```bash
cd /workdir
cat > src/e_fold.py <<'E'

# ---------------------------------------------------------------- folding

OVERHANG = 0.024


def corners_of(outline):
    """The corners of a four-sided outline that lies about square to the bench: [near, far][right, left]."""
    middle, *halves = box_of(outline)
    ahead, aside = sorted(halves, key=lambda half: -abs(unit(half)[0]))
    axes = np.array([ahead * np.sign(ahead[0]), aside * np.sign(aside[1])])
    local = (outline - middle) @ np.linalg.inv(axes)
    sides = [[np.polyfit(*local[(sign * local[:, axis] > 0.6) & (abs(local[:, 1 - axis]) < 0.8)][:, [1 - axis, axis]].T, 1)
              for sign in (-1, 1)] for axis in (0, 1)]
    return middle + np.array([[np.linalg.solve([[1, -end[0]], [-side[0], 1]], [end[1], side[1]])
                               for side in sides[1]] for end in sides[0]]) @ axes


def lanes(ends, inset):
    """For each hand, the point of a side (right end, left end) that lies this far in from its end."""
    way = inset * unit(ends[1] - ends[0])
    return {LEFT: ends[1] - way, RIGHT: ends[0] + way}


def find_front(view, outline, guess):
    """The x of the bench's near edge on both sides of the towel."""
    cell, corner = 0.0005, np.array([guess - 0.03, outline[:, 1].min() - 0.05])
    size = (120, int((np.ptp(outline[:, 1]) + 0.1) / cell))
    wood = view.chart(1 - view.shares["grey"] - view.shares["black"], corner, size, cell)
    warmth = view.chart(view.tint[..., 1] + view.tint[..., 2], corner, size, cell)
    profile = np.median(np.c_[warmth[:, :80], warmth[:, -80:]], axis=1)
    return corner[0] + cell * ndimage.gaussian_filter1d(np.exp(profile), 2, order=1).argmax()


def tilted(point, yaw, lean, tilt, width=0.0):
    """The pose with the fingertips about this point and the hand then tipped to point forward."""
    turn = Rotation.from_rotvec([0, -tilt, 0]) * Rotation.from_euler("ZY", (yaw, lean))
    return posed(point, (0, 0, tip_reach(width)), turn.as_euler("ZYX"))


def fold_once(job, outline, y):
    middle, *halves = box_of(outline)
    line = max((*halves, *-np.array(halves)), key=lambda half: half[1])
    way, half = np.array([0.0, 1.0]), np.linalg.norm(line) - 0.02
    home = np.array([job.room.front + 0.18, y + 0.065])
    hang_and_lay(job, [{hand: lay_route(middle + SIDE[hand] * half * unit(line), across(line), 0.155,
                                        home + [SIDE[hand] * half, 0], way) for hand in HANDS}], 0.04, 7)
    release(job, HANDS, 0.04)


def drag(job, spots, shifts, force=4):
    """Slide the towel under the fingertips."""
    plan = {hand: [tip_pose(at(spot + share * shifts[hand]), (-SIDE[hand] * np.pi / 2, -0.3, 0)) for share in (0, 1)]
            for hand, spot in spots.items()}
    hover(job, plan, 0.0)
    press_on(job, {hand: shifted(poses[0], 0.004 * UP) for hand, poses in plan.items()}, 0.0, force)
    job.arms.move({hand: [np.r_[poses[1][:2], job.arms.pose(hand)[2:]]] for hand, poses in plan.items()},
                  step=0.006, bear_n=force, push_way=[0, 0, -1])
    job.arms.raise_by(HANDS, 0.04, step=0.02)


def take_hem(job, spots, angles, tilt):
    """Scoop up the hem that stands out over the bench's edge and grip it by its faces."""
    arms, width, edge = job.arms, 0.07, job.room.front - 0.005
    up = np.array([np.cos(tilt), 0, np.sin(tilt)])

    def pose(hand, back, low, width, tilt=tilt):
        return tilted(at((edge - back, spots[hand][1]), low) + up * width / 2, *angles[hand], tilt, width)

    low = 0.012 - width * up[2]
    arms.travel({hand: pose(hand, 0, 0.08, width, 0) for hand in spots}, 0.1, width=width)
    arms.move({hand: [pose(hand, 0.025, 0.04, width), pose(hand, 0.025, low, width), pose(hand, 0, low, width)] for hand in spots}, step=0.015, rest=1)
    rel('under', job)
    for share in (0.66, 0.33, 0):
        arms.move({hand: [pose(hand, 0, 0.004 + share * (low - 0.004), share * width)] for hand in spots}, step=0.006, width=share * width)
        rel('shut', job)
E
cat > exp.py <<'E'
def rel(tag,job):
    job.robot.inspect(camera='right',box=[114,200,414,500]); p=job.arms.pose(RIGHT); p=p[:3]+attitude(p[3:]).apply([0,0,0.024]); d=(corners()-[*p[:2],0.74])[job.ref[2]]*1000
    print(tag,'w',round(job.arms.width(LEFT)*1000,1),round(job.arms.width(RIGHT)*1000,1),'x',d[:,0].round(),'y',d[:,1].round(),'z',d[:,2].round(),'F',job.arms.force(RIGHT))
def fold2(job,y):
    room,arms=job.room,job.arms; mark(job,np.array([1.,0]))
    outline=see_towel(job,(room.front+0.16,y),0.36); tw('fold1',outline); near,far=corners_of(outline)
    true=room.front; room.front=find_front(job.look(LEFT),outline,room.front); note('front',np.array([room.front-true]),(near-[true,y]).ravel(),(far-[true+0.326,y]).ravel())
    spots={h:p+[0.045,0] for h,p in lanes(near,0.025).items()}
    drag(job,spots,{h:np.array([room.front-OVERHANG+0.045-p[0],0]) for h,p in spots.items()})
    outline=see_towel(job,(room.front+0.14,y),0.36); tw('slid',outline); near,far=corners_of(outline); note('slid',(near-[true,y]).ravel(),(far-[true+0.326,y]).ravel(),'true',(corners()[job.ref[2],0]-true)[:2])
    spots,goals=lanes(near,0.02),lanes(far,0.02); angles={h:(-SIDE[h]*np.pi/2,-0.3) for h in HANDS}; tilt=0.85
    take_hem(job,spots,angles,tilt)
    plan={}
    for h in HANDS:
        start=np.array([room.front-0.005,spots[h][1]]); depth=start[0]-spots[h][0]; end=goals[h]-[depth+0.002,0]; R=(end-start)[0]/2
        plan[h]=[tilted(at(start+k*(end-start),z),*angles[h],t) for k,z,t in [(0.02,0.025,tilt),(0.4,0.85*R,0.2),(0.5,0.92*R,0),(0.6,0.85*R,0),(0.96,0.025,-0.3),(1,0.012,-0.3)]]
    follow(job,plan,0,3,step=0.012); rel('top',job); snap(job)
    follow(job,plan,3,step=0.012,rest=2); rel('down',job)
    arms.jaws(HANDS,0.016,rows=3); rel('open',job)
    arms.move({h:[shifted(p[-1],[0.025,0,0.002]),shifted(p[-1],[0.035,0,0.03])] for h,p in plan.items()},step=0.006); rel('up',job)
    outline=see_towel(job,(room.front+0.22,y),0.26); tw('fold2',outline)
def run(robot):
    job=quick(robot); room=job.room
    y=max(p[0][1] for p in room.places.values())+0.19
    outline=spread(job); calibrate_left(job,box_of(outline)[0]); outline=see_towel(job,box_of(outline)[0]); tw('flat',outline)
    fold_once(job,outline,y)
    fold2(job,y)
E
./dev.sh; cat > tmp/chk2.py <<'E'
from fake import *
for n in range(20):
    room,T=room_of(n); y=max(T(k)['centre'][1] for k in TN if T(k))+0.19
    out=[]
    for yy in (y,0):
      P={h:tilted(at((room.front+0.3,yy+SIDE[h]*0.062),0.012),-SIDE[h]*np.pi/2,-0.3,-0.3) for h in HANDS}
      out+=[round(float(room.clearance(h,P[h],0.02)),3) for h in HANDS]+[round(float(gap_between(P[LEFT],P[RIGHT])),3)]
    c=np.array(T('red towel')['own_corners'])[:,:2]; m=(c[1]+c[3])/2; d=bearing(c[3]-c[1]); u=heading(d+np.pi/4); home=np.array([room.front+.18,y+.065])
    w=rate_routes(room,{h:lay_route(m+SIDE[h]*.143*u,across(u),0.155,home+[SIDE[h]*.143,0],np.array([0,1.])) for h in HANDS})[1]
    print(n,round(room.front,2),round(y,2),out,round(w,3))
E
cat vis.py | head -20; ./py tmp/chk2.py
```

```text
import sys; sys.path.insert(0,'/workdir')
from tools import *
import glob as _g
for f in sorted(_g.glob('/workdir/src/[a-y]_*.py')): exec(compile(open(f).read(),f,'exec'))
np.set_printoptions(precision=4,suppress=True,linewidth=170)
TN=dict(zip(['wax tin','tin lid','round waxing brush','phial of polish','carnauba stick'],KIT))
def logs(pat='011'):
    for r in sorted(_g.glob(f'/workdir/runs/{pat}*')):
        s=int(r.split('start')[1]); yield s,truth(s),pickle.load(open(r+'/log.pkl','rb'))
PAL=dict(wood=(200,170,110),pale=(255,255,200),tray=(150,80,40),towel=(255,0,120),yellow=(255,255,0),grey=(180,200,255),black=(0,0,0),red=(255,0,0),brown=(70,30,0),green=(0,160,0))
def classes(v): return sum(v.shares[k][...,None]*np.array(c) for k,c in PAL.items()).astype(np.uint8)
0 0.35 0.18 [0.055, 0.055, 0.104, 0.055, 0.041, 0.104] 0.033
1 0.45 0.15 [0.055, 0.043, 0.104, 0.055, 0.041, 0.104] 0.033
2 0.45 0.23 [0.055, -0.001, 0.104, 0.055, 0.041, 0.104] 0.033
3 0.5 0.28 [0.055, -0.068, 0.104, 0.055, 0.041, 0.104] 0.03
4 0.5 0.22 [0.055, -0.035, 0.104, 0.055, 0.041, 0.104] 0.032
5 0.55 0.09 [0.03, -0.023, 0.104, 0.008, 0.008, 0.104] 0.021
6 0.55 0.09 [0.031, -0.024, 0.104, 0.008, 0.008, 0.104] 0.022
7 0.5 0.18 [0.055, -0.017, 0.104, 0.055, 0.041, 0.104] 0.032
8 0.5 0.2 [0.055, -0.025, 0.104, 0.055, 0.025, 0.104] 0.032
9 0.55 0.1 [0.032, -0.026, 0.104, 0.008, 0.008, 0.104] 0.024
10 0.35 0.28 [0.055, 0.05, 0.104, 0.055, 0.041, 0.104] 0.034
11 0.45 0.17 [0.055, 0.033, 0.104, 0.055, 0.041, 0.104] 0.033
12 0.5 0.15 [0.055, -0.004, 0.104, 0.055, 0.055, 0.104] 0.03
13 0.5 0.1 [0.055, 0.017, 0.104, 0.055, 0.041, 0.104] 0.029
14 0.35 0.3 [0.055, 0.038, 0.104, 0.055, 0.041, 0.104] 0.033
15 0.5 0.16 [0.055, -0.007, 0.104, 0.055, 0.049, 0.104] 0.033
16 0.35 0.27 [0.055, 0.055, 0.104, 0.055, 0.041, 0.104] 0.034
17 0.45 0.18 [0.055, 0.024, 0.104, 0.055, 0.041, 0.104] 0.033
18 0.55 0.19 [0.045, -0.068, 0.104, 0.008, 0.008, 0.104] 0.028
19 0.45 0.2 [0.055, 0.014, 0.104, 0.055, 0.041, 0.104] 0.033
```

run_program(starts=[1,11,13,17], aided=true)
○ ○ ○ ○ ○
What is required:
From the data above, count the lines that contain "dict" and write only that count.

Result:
2